The story is not just restricted to Delhi — a 2012 study by Mumbai’s Tata Memorial Hospital found that 52.1 per cent of lung cancer patients had no history of smoking. The study contrasted this with a Singapore study that put the number of non-smoking lung cancer patients at 32.5 per cent, and another in the US that found the number to be about 10 per cent.
In January 2017, researchers at AIIMS, Bhubaneswar, had published a demographic profile of lung cancer in eastern India, which found that 48 per cent of patients had not been exposed to active or passive smoking; 89 per cent of women patients had never smoked, while the figure for men was 28 per cent.
The ‘pollution’ link
As reported by ThePrint earlier, data and studies from the major cancer treatment centres across the country as well as case-specific evidence from specialists suggest a clear link with air pollution, although there is no nationwide data yet to confirm this increased incidence.
Dr Randeep Guleria, one of India’s top pulmonologists and director of AIIMS, had said there was plenty of data indicating a link between lung cancer and indoor pollution, especially coal and biomass burning, and that similar links could be drawn with the possible impact of outdoor air pollution, although more robust data would help establish the link more clearly.
The nature of lung cancer cases being reported is changing too — more cases of adenocarcinoma are being reported, which is linked with a mutation in genes caused by a range of environmental and other factors.

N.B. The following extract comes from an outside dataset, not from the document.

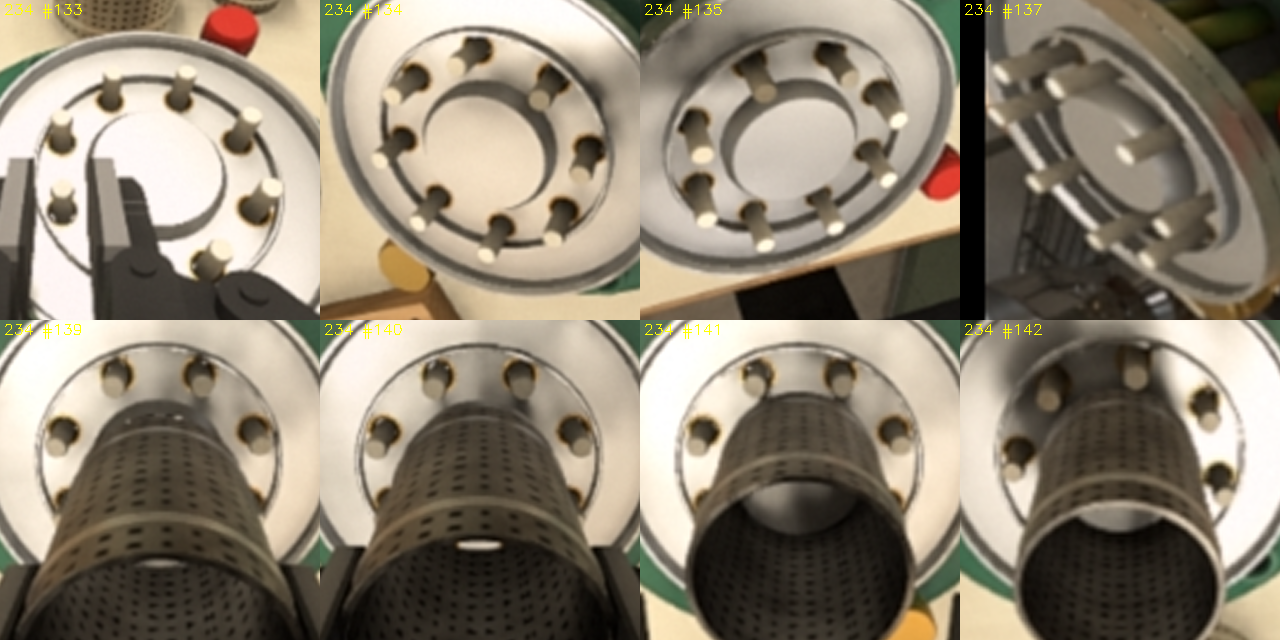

More adenocarcinoma cases are being reported elsewhere in the world too, but not at the same speed as in India.
The International Agency for Research on Cancer (IARC), the specialised cancer agency of the World Health Organization, classified outdoor air pollution as carcinogenic to humans in 2013, citing an increased risk of lung cancer from greater exposure to particulate matter and air pollution.
Since fewer people smoke nowadays thanks to the worldwide anti-smoking sentiment, the increase in the number of lung cancer cases definitely has another reason, Dr M.S. Kanwar, senior consultant for respiratory medicine and pulmonology at Indraprastha Apollo Hospital in Delhi, had said last year.